The long range shooters I know use the calculated data to get them on target at the given range, and then make adjustments to their scopes as required to get it as perfect as possible. This info gets recorded into their data books as actual data and that is what is used for shooting from then on.

One thing I haven't seen mentioned yet is the repeatability and accuracy of the adjustments to your scope. The SWFA scopes are generally pretty decent, but I have seen them off more than you may think in an elevation test.

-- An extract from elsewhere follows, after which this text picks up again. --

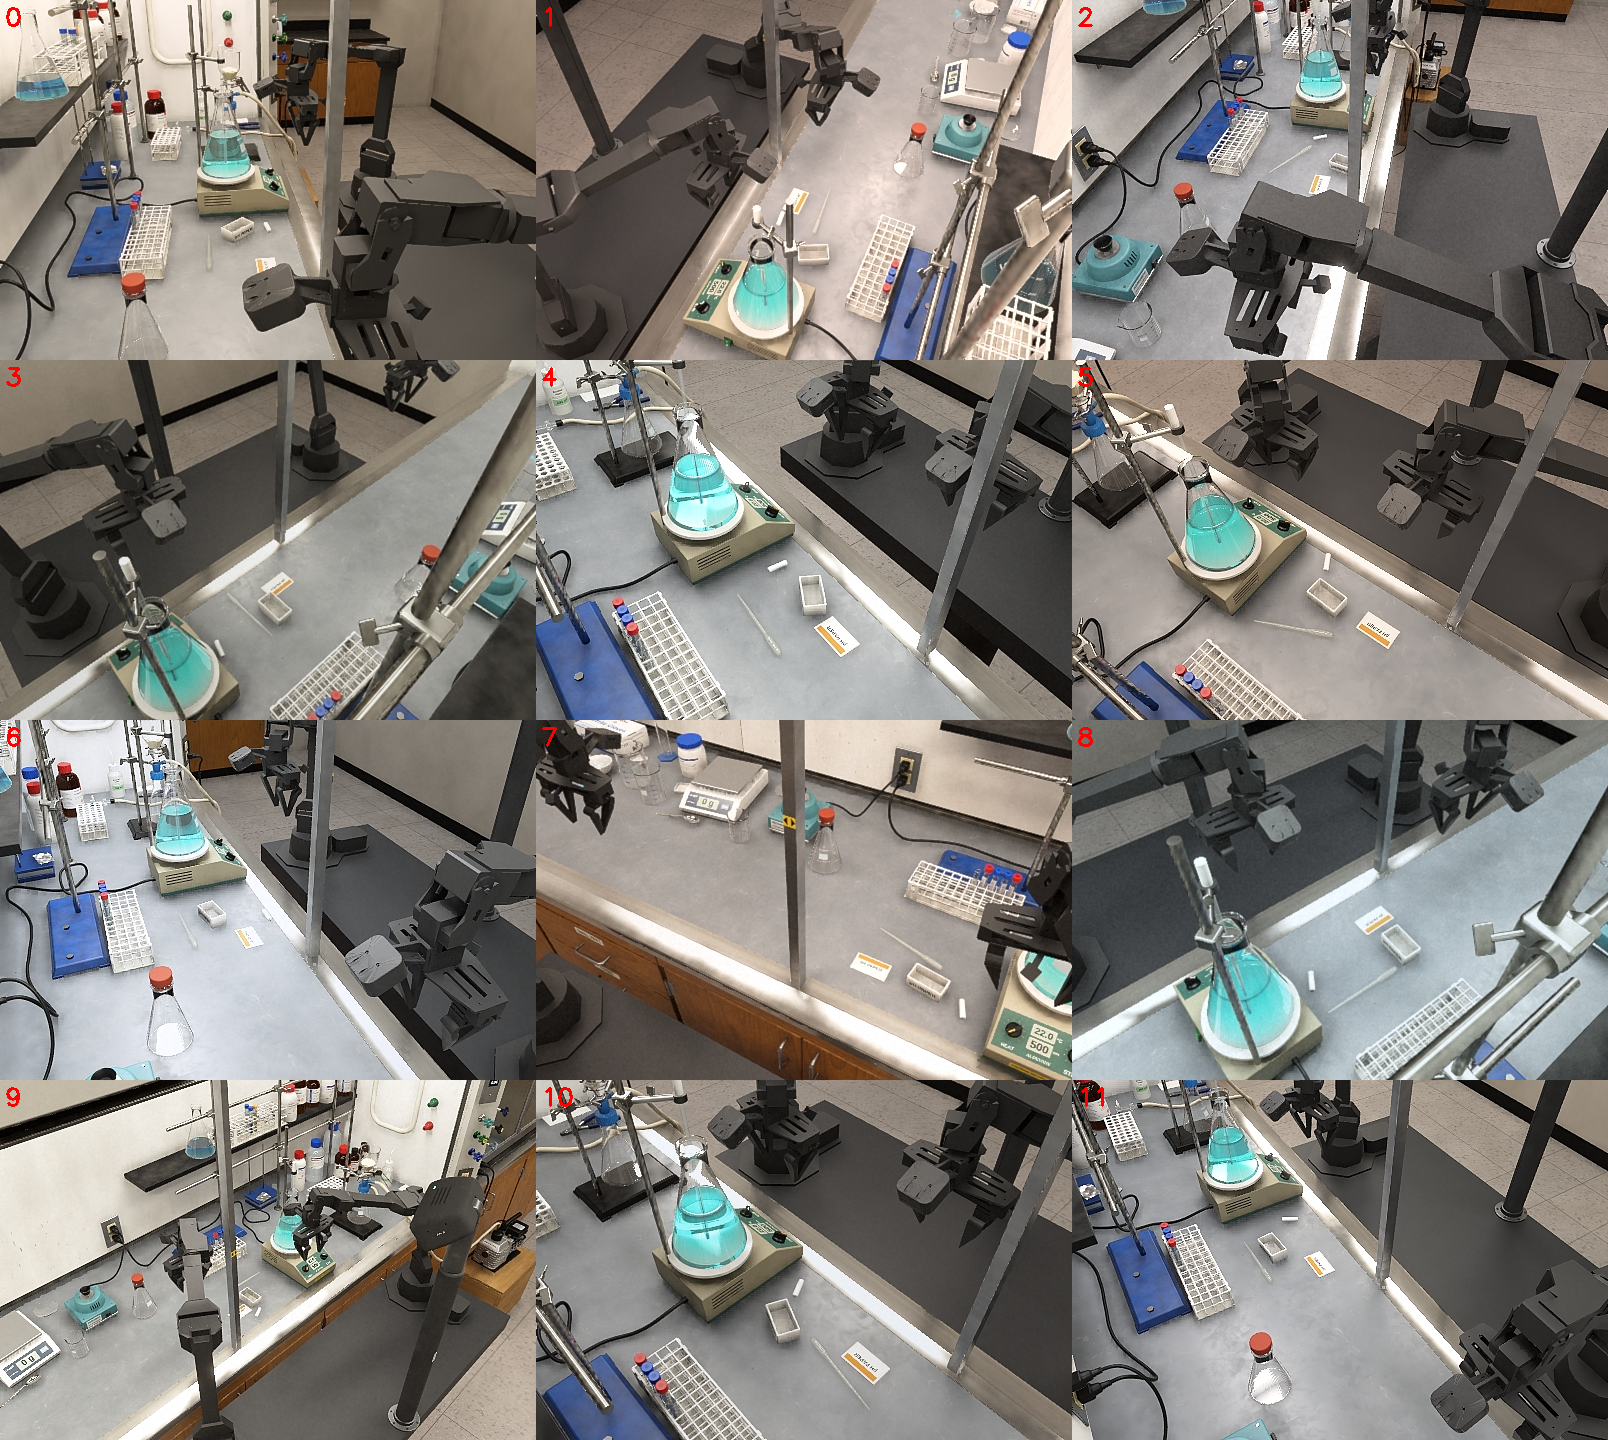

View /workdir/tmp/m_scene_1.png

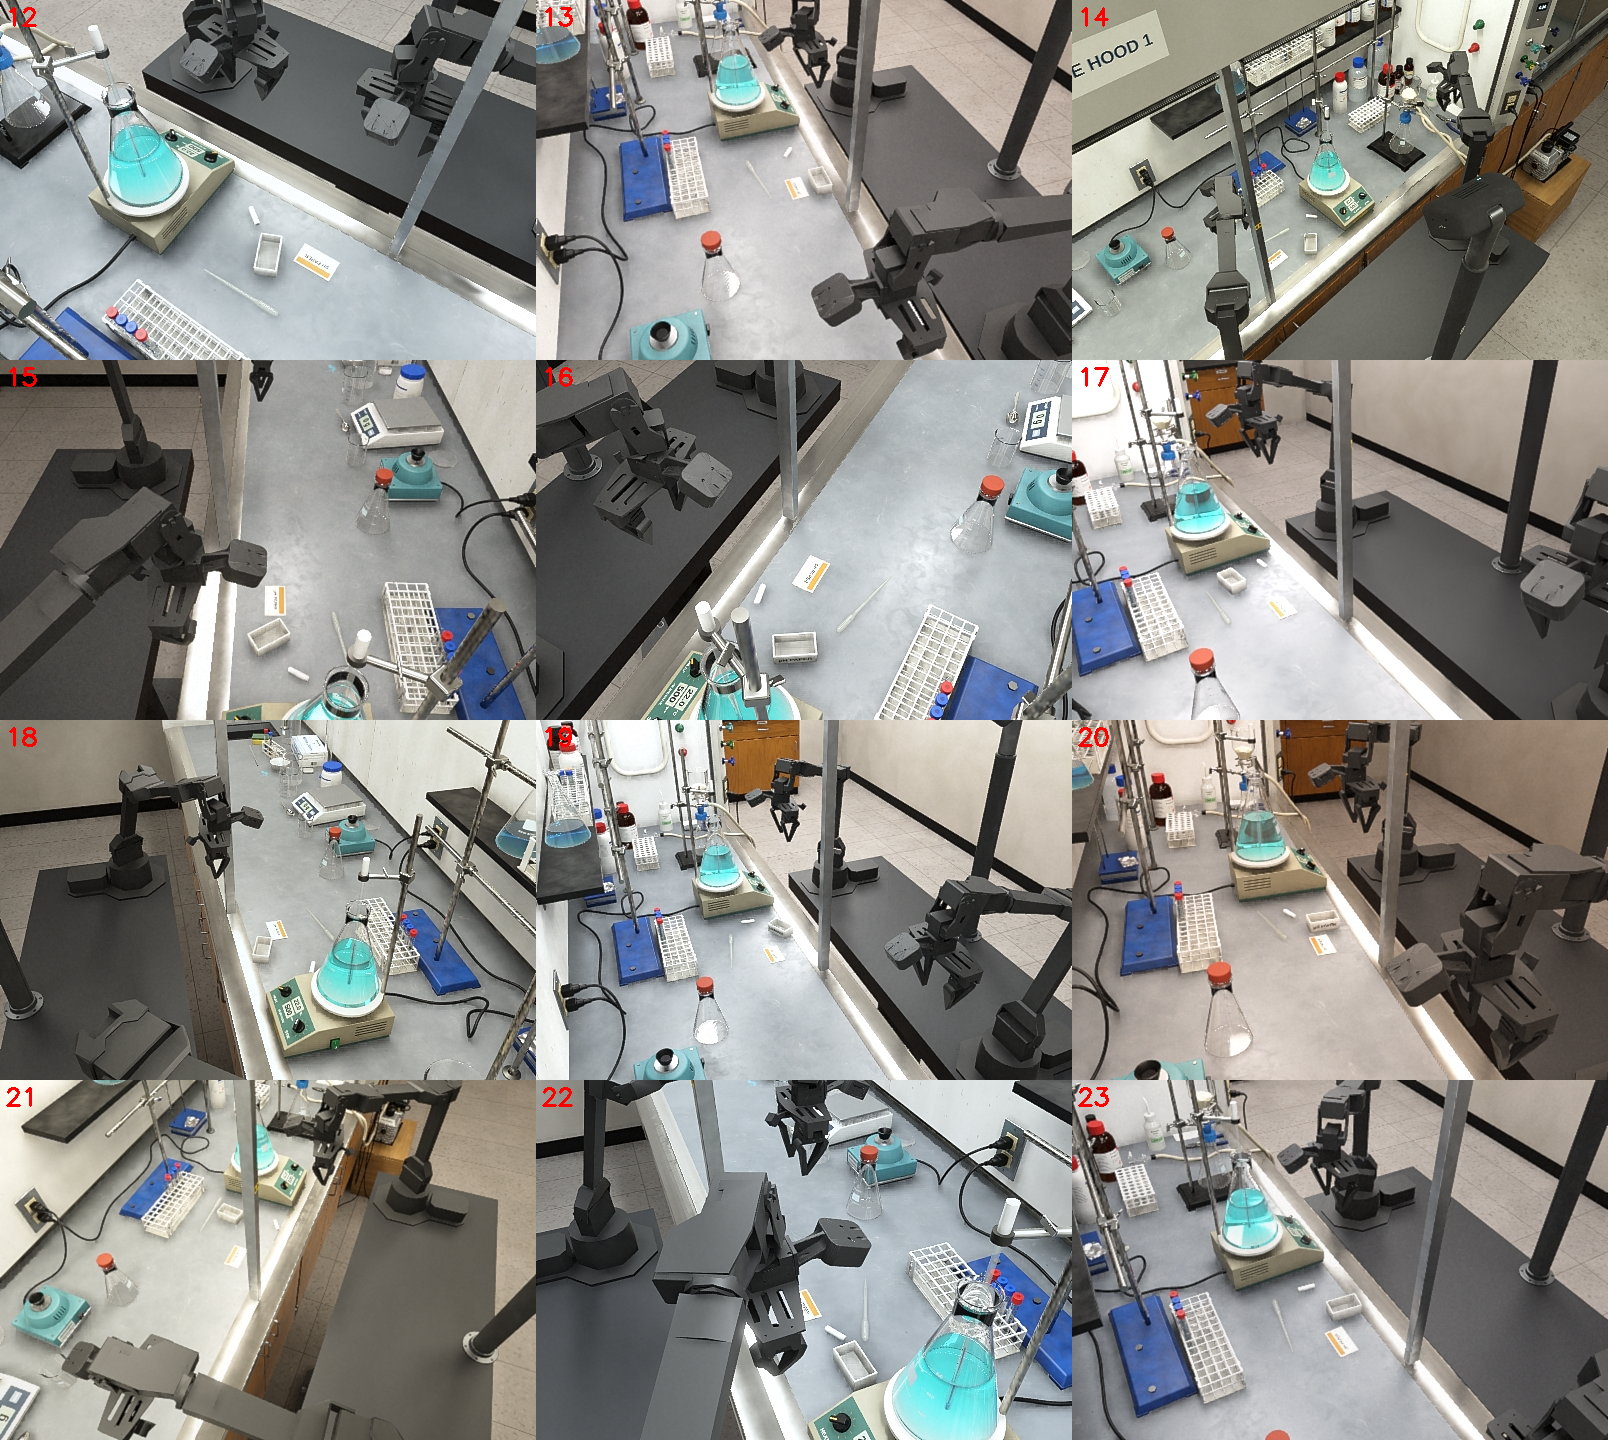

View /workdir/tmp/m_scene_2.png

For long range shooting, take some 1 MOA grid paper and tape four of them together vertically to make one long ribbon. Hang it with a plumb bob to verify level-ness at 100 yards, and then shoot a 3-shot group near the bottom of the target. Come up 10MOA and shoot another 3-shot group. Come up another 10 and do the same (20MOA total over zero), and then a final 10 for a total of 30MOA above your zero. Measure from your zero to the center of your 10MOA up group. Measure from your zero to the center of the 20MOA group, and then the 30MOA group. Based on your given scope adjustments you will be able to calculate the real amount your scope adjusts per given click. You will likely find that a 1/4 MOA adjustment isn't exactly 1/4MOA when measured on paper.

Mine adjusts .27" per "1/4MOA" click, so I take that into consideration when trying to come up to longer ranges. Just a thought you may have overlooked. Cheaper scopes are generally less repeatable and are further away than a true 1/4MOA of 1/10MIL.